Me quedo tendido en el
suelo con mis brazos cruzados por la camisa de fuerza , en posición fetal ,
mirando estas frías paredes de un blanco tan puro que me daña , y miro
fijamente las costuras del acolchado mientras veo desfilar los seres más
extraños y dispares al frente , y en un instante de silencio me invade una
vibración que se torna en oscuridad hasta
que desde lo alto diviso un frágil ser humano , lo distingo y aunque ahora me
parezca ajeno me reconozco , cada vez subo más arriba atravesando el techo
viendo así las habitaciones y los médicos tomando café mientras se ríen de
situaciones cotidianas , voy alcanzando velocidad hasta llegar a la azotea ,
allí una pista de aterrizaje y escrita
en ella leo Arkham , ya sé en qué ciudad estoy , observo la grandiosidad de
ésta , y aun así me acongojo al ver que esos portales , esas criaturas o seres
malditos alcanzan hasta donde llega la vista , todo esto no puede ser cierto ,
me lo cuestiono una y otra vez mientras veo empequeñecerse la ciudad hasta ser
apenas perceptible y va aumentando mi velocidad ; quizás me he vuelto loco ,
debo de haber perdido la poca cordura que me quedaba , mi cerebro se ha hecho
añicos … , me decía a mí mismo ; vi la
tierra , y ante tal espectáculo y maravillosa bola azul vi portales aún mayores
, y no solo seres sino también planetas que ocupaban el mismo espacio que
nuestra enana azul ; nada era consciente de los otros mundos ajenos , si ya en
la tierra las criaturas que vi me hacían sentir que el ser que me atormentó hasta
la locura aquella tarde de verano fuera solo un chiste a su lado , aquí en la
distancia que ya carecía de temor alguno , y aun así esa sensación no evitaba
el dejar de sentir repulsión por las criaturas tan grotescas que divisaba en el
espacio , como si de un mar se tratara nadaban en el vacío del cosmos , sin
lógica alguna , masas de carne de tamaños imposibles.
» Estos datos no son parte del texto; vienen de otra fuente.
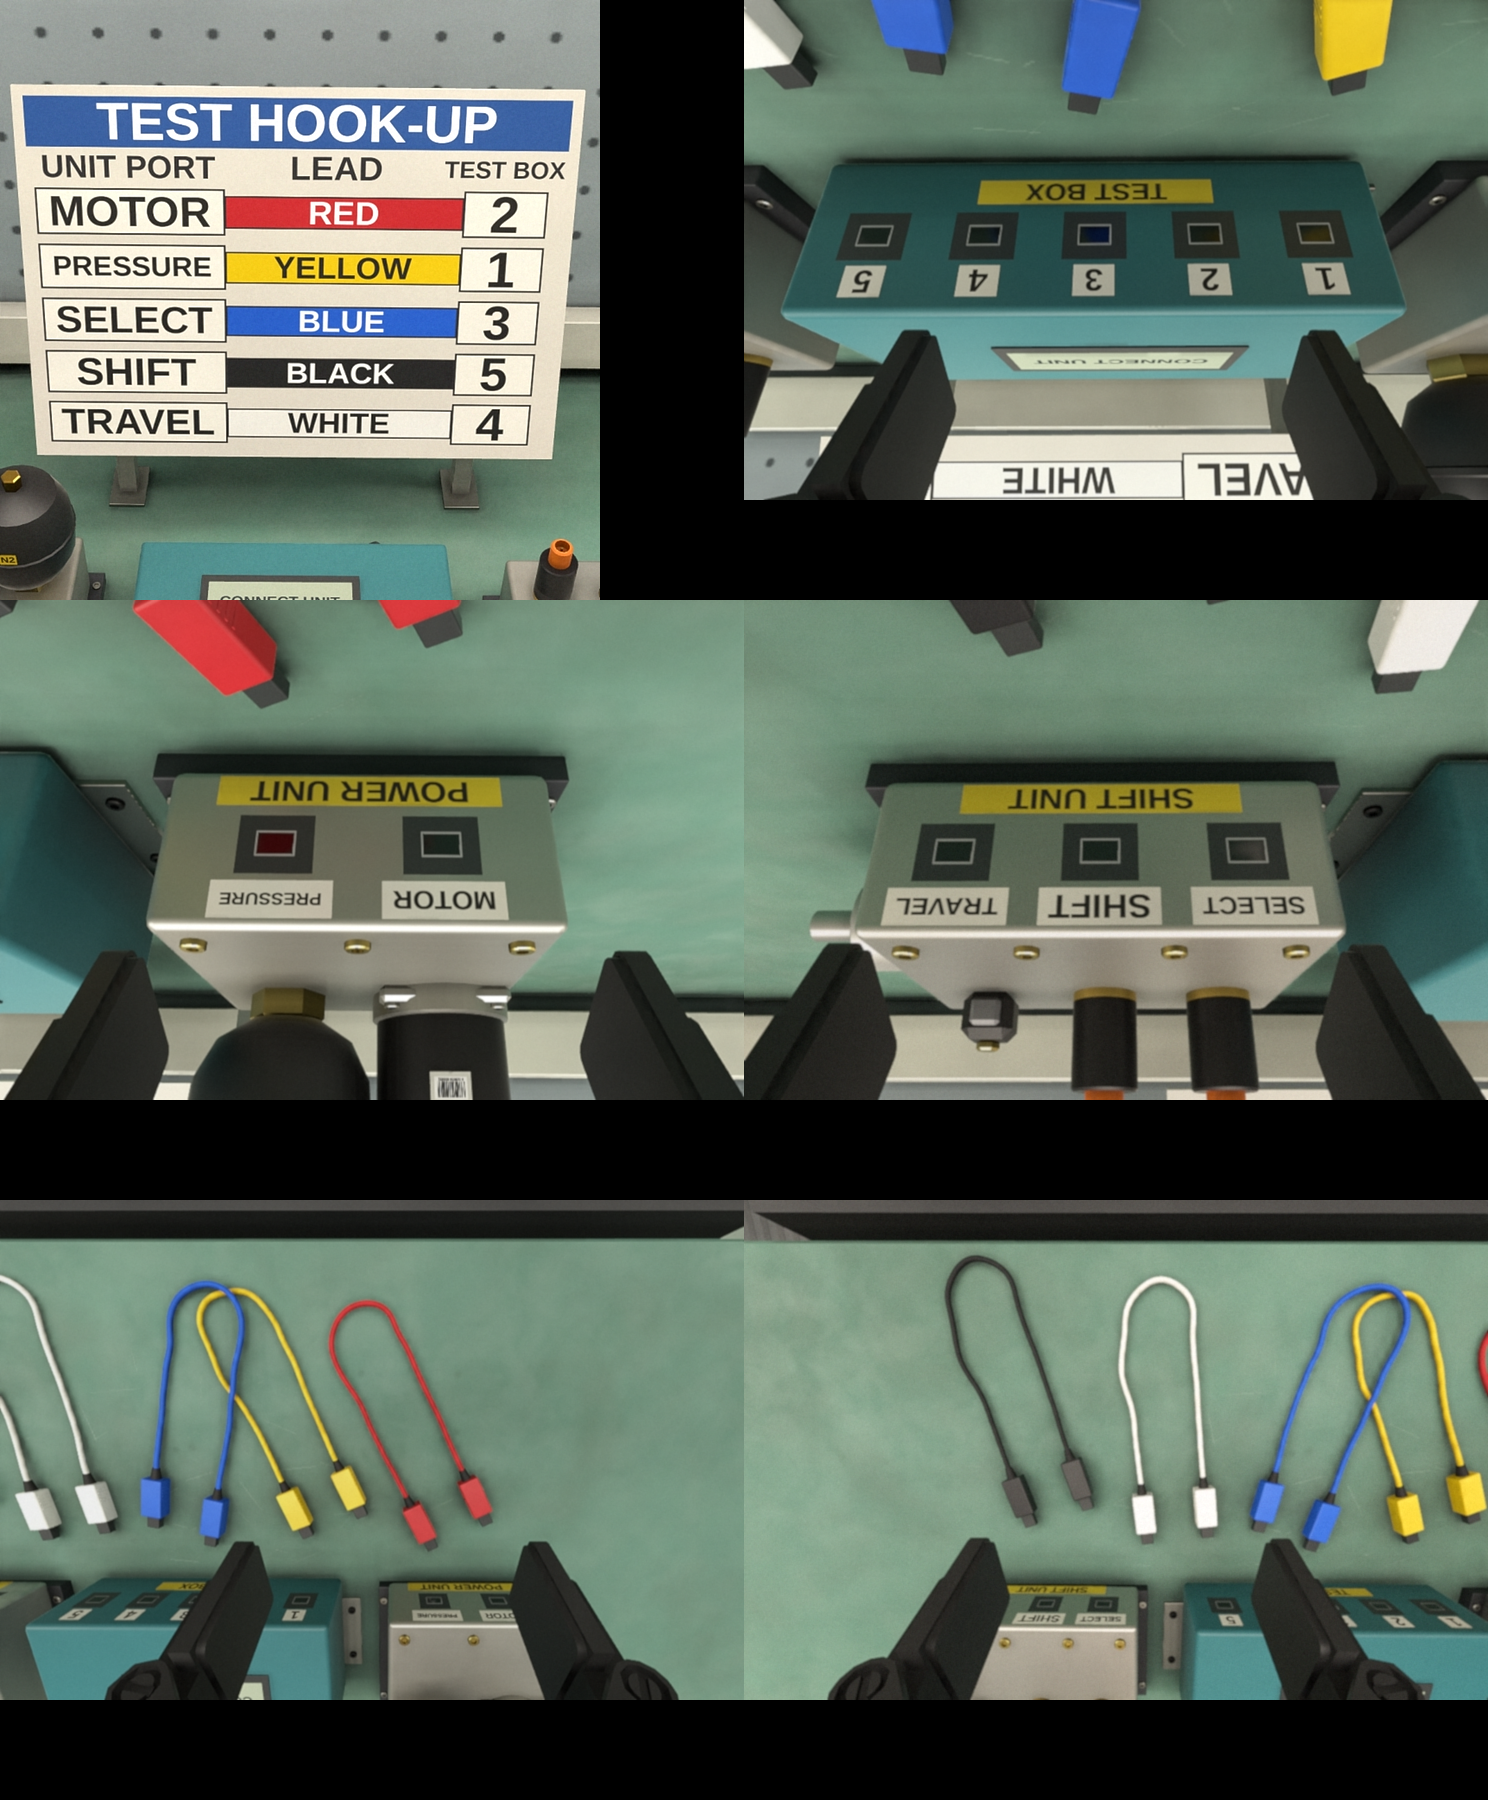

Vi galaxias unidas y
cruzadas pero sin colisionar formando cruces y estrellas , cómo se
empequeñecían y el universo formaba fríos y raíces de luz , esa sensación me
daba hasta que distinguí una bola luminosa , brillante , que cada vez se hacía más
pequeña en la extensa e infinita oscuridad , la perdí de vista , me sumergí en
un manto de oscuridad absoluto , en un vacío total , y entonces me di cuenta de
ese silencio que me había acompañado durante todo el viaje , del que no me
había percatado por mis pensamientos y sentimientos.
Desde aquí veo a un hombre,
tumbado en el suelo de una habitación blanca con la mirada perdida, es un
simple hombre, y ese hombre, ese hombre… soy yo.